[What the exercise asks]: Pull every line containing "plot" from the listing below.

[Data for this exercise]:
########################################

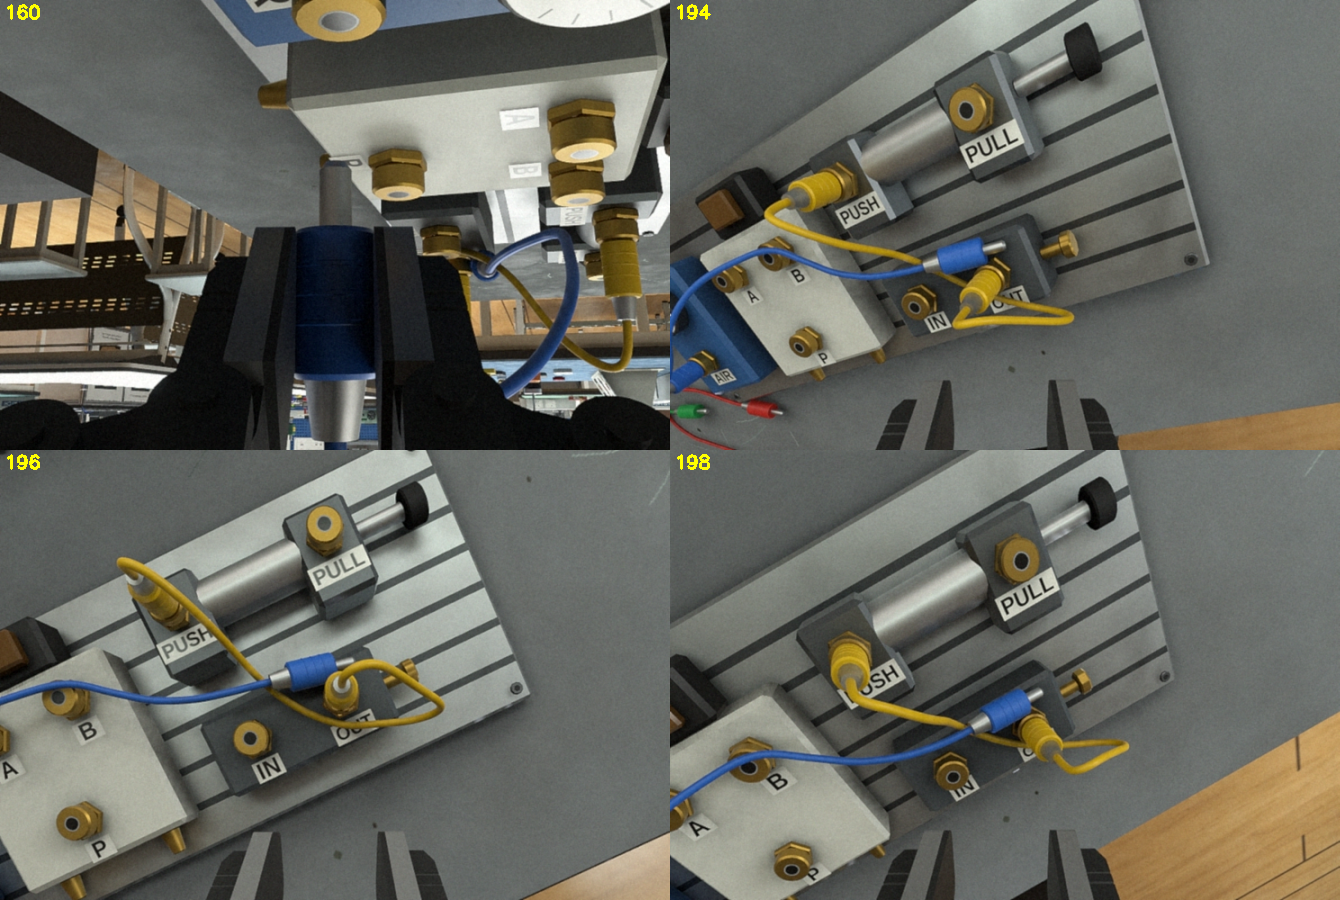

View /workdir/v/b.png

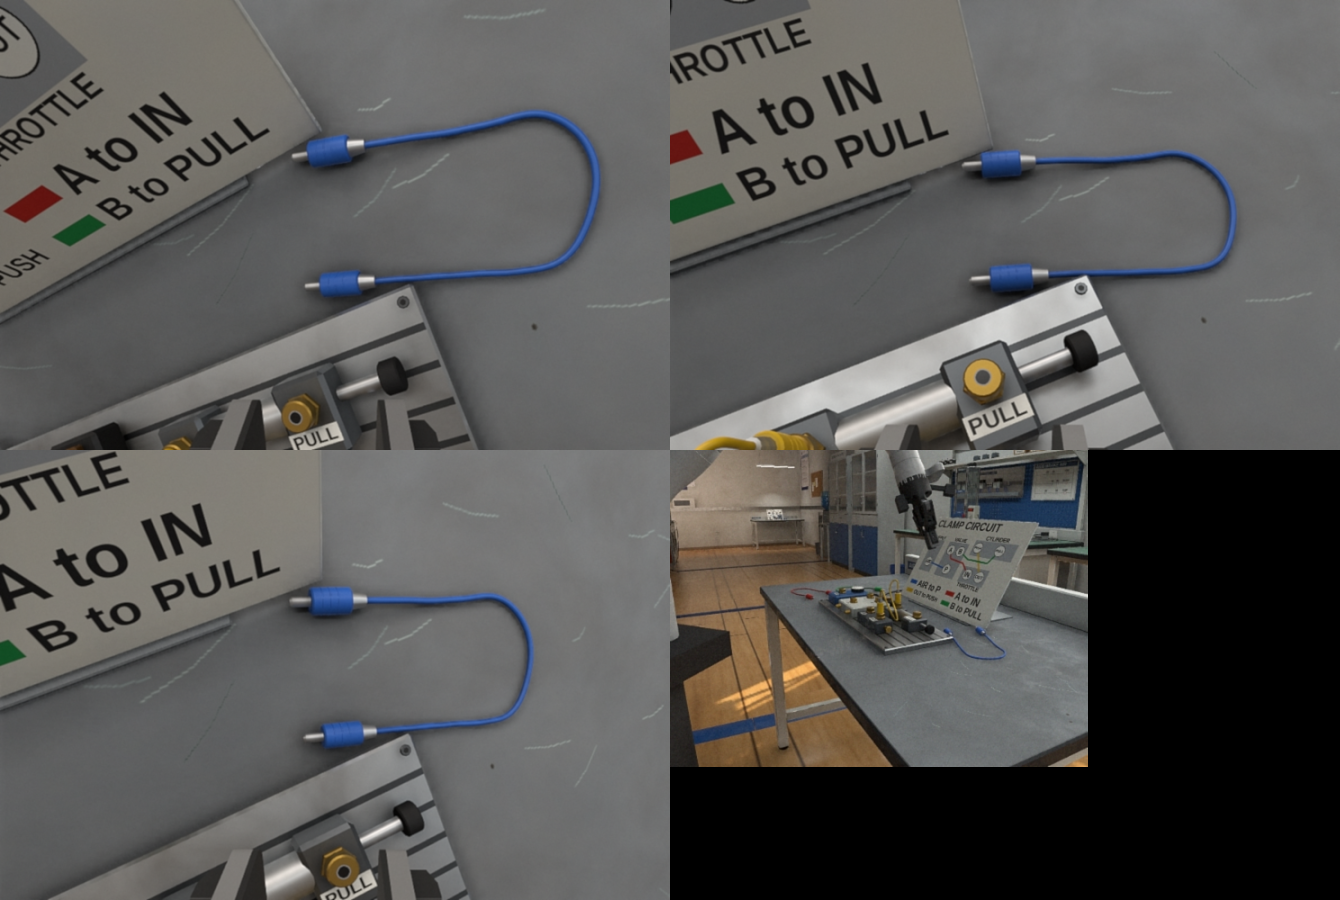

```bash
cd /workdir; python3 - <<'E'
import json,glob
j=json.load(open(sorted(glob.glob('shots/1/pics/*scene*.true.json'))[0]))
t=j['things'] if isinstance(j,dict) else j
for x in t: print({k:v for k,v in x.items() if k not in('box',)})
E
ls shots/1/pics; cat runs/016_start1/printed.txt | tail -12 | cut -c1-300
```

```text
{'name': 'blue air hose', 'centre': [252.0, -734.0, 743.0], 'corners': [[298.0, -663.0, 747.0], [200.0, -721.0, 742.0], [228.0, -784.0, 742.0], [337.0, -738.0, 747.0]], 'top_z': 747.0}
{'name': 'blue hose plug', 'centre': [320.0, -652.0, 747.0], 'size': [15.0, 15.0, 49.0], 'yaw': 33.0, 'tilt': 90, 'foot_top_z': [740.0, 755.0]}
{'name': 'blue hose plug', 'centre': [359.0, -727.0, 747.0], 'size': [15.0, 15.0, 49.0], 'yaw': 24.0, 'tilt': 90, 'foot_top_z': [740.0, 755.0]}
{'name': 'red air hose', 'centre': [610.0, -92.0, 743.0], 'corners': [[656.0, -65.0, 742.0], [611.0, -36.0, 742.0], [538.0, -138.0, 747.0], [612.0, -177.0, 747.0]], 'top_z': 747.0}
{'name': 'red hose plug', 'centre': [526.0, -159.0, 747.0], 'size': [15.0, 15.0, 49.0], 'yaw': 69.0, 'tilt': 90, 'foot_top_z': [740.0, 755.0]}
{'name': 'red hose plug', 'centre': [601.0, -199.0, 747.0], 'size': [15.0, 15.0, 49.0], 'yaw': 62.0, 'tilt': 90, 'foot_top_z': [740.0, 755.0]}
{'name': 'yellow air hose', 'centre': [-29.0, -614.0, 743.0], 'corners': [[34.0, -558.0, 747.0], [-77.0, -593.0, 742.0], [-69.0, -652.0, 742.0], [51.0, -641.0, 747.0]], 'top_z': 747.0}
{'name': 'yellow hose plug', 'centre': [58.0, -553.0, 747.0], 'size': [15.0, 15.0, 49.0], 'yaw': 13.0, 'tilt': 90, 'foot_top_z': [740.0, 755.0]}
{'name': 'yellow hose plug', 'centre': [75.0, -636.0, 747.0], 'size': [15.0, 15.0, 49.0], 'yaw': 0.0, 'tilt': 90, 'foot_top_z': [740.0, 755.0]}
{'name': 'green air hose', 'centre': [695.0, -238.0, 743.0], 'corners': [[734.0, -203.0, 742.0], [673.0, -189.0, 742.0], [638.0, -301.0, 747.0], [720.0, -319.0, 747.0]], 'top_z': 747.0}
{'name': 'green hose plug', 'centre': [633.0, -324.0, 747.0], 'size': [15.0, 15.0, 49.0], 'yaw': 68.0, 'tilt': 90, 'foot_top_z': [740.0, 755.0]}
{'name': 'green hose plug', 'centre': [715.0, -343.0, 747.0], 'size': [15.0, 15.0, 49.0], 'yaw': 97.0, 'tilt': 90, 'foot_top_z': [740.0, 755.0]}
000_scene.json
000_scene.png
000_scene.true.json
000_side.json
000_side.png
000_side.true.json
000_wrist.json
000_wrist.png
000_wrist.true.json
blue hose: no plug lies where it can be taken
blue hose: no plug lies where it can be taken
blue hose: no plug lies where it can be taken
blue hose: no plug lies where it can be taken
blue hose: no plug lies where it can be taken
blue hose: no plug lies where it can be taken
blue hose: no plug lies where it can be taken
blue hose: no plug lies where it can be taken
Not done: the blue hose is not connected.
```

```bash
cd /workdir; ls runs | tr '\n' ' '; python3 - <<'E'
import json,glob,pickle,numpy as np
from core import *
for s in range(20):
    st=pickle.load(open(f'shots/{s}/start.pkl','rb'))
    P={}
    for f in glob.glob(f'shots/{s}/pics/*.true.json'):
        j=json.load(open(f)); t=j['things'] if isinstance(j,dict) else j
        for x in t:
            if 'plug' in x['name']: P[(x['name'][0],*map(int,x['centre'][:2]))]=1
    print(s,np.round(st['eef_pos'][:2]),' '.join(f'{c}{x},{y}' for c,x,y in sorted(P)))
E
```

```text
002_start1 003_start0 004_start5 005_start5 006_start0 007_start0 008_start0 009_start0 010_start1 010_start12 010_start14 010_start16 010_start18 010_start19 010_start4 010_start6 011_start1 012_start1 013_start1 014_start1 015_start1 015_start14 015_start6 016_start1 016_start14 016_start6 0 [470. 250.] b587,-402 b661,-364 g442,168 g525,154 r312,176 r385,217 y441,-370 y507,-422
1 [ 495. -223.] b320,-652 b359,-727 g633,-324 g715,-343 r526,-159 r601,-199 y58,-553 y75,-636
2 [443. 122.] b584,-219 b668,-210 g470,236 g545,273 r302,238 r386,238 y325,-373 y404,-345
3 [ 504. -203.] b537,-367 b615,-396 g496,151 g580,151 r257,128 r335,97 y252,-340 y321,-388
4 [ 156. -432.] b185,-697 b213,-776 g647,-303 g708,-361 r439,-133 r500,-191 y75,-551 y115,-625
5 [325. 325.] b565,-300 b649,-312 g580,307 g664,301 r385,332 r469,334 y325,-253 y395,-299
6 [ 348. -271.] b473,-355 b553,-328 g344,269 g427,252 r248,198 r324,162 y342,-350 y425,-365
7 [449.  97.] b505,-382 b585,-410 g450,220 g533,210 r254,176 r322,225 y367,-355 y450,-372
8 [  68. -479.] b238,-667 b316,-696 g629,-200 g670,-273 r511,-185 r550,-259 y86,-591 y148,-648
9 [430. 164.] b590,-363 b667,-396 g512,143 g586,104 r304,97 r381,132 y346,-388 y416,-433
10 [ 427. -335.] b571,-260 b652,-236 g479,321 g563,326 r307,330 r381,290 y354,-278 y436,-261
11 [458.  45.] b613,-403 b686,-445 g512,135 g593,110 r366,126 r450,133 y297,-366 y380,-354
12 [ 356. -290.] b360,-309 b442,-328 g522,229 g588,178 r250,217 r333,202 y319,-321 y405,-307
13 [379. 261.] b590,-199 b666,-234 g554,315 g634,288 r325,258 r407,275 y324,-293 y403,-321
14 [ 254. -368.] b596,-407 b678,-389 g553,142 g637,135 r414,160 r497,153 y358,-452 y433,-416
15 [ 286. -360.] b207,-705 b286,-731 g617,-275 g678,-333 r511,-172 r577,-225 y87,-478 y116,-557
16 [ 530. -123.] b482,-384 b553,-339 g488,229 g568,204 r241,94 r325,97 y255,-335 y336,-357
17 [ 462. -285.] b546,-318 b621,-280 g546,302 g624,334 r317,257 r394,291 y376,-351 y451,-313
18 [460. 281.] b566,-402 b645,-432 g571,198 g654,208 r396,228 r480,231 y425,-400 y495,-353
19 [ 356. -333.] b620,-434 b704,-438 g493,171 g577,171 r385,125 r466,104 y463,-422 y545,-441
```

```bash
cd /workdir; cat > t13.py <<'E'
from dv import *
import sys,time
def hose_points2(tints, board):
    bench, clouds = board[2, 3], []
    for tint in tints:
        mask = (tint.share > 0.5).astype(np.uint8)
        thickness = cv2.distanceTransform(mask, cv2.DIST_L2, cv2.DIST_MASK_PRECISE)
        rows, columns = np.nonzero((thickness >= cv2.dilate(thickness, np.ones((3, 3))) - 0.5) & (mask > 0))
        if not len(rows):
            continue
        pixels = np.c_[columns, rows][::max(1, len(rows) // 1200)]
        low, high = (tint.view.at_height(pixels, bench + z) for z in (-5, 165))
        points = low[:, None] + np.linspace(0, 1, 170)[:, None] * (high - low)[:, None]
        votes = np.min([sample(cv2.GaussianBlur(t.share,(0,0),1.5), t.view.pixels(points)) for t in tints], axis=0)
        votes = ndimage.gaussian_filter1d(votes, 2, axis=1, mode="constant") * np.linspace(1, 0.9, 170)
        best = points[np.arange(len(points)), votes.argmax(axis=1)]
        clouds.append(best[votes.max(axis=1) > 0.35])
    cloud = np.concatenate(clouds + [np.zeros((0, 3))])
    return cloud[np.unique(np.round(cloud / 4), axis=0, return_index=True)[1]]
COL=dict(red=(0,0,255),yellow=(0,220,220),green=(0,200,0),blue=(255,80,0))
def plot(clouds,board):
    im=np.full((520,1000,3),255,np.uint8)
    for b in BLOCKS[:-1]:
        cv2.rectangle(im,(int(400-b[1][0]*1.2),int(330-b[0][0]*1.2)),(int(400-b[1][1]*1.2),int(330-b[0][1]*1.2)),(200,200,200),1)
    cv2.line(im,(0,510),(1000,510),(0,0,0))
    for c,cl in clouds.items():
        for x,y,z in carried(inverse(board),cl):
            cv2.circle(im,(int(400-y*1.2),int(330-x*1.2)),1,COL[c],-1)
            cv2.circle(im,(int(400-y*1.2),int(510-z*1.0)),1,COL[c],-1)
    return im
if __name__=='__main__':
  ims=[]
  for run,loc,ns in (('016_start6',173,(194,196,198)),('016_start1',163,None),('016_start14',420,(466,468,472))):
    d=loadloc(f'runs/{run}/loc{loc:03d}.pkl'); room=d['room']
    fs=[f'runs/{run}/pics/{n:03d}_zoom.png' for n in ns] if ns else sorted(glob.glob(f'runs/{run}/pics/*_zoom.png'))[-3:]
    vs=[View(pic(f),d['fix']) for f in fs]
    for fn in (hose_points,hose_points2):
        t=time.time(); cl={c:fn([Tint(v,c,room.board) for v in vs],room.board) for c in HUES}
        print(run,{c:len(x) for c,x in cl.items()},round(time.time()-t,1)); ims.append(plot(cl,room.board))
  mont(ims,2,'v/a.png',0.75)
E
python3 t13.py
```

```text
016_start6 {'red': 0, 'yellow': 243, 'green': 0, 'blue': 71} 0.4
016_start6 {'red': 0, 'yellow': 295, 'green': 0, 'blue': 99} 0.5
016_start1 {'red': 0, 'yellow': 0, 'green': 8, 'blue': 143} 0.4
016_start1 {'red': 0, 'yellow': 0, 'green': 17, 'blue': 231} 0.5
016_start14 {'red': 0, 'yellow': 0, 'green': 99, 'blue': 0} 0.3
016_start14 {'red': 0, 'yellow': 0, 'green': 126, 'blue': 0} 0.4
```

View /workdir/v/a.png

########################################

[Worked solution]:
def plot(clouds,board):
        print(run,{c:len(x) for c,x in cl.items()},round(time.time()-t,1)); ims.append(plot(cl,room.board))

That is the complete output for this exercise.